Overview of the Conference and Speaker Background

In February 2008, Carryduff Free Presbyterian Church in County Down, Northern Ireland, hosted a landmark five-part Christian Ethics Conference. This series was a deliberate response to the accelerating moral and scientific challenges of the early 21st century, including debates over abortion, euthanasia, human origins, and emerging biotechnologies such as cloning, stem cell research, and in vitro fertilisation (IVF). The Free Presbyterian Church of Ulster, founded in 1951 under the leadership of Rev. Ian Paisley, has long emphasised biblical inerrancy, Reformed theology, the doctrines of grace, and strict separation from ecumenism and compromise. The conference embodied this commitment, equipping believers to confront contemporary issues with unwavering scriptural authority.

The gatherings took place over several evenings in the church’s modest yet fervent setting, with each session building progressively on biblical foundations. Earlier parts, including messages by Rev. David McLaughlin on adultery (from Mark 6:14-29) and the sanctity of life from Psalm 139, laid the groundwork by affirming that human life begins at conception and carries inherent divine value. Dr Lindsay Wilson’s session on the fourth evening served as a pivotal application of these principles to advanced biomedical practices, using Genesis chapter 6 as a prophetic mirror to modern society.

Dr Wilson, at the time minister of Castlederg Free Presbyterian Church in County Tyrone, brought a rare combination of pastoral authority and medical insight. A qualified General Practitioner (GP) with years of clinical experience, he had trained alongside 150 peers and witnessed firsthand the ethical pressures within the profession. Just weeks earlier, in January 2008, he had been elected Deputy Moderator of the Free Presbyterian Church of Ulster, underscoring his standing within the denomination. Raised in Portadown and influenced by local Free Presbyterian congregations, Dr Wilson has continued an active preaching ministry. Recent sermons, such as one on “Assisted Dying” (from 2 Samuel 1:1-16) delivered in July 2025 at Annalong Free Presbyterian Church, reflect his ongoing engagement with life-and-death ethics, demonstrating the enduring relevance of the 2008 conference themes.

This session, rich in exposition, personal testimony, and urgent warning, remains strikingly pertinent in 2026, as legislative battles over assisted dying (e.g., the Terminally Ill Adults Bill) and biotechnological advancements continue to challenge biblical convictions.

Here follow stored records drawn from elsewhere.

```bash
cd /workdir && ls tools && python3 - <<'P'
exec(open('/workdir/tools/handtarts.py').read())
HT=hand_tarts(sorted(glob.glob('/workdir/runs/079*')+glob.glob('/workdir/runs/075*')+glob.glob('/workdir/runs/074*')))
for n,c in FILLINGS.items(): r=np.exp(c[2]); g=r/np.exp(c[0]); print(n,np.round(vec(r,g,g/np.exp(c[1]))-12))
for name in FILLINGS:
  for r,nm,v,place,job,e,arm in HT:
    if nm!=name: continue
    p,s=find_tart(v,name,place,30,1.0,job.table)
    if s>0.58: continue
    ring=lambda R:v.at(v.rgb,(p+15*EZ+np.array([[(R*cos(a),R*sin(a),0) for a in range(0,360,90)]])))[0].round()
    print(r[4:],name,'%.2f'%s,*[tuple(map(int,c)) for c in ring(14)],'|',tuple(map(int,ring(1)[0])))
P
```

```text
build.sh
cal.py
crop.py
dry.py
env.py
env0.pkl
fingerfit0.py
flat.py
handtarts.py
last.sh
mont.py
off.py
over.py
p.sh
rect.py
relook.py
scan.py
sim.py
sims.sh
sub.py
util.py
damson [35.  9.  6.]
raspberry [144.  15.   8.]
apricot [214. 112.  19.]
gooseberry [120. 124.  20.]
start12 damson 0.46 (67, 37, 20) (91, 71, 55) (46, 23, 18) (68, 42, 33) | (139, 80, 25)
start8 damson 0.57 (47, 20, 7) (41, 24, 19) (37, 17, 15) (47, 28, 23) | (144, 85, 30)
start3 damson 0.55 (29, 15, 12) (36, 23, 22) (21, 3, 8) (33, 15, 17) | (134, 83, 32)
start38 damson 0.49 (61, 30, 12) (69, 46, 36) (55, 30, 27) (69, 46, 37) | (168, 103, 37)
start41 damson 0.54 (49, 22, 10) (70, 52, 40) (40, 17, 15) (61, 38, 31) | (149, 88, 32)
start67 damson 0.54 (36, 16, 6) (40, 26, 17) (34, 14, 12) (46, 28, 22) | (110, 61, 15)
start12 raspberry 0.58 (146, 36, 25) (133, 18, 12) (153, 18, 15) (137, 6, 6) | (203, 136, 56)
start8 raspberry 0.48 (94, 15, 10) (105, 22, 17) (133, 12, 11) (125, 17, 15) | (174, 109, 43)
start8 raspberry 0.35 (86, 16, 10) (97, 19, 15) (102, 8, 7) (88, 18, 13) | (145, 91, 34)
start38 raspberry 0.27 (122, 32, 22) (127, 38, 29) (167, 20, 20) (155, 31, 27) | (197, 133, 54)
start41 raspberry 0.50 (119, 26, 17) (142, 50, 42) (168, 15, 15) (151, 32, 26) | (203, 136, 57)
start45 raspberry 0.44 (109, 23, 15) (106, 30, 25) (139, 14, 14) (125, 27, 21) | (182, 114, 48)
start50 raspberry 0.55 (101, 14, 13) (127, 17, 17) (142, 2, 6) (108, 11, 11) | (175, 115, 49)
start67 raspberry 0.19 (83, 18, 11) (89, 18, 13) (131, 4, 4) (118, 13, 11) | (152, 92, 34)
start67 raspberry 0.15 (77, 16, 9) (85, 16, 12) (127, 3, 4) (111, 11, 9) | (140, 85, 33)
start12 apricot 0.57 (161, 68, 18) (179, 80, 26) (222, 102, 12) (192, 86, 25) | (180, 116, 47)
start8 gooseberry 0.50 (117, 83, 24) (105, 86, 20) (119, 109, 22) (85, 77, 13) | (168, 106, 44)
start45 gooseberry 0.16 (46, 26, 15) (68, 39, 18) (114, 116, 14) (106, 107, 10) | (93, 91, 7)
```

A Solemn Opening: Prayer and Scriptural Reading

Dr Wilson began with a deeply reverent prayer, setting a tone of humble dependence on the Holy Spirit. He beseeched the Lord to fill him “with the Spirit of God and with power,” quoting 2 Corinthians 4:7 to stress that any effectiveness must derive from divine excellence, not human ability. The prayer acknowledged the prevailing cultural drift: a “wicked world” where people “do that which is right in their own eyes” (Judges 21:25), and called for hearts prepared to receive the “engrafted word” (James 1:21) that can save souls. He urged believers to hide God’s Word in their hearts to avoid sin (Psalm 119:11), to search daily for His will, and to uphold Scripture as the sole rule of faith and practice.

Transitioning seamlessly to the Bible, Dr Wilson read Genesis 6:1-8, describing it as a “familiar portion” chosen for a “very particular reason.” The passage recounts humanity’s multiplication, intermarriages between “sons of God” and “daughters of men,” the emergence of giants and mighty men of renown, and God’s sorrowful observation: “the wickedness of man was great in the earth, and that every imagination of the thoughts of his heart was only evil continually” (v. 5). This total corruption grieved God to the point of regretting man’s creation, leading to the decree of judgment—yet Noah “found grace in the eyes of the Lord” (v. 8).

Dr Wilson strongly defended the historicity of a universal flood, rejecting localised interpretations as foolish. He recounted a childhood memory from primary school where a teacher claimed the flood was confined to a valley, yet struggled to explain the ark’s resting place on Mount Ararat. “When you go against the word of God… you make a fool of yourself,” he declared, linking such denial to Psalm 14:1 (“The fool hath said in his heart, There is no God”). This emphasis on scriptural authority framed the entire message, positioning Genesis 6 not as ancient myth but as a divine warning with direct application to the present age.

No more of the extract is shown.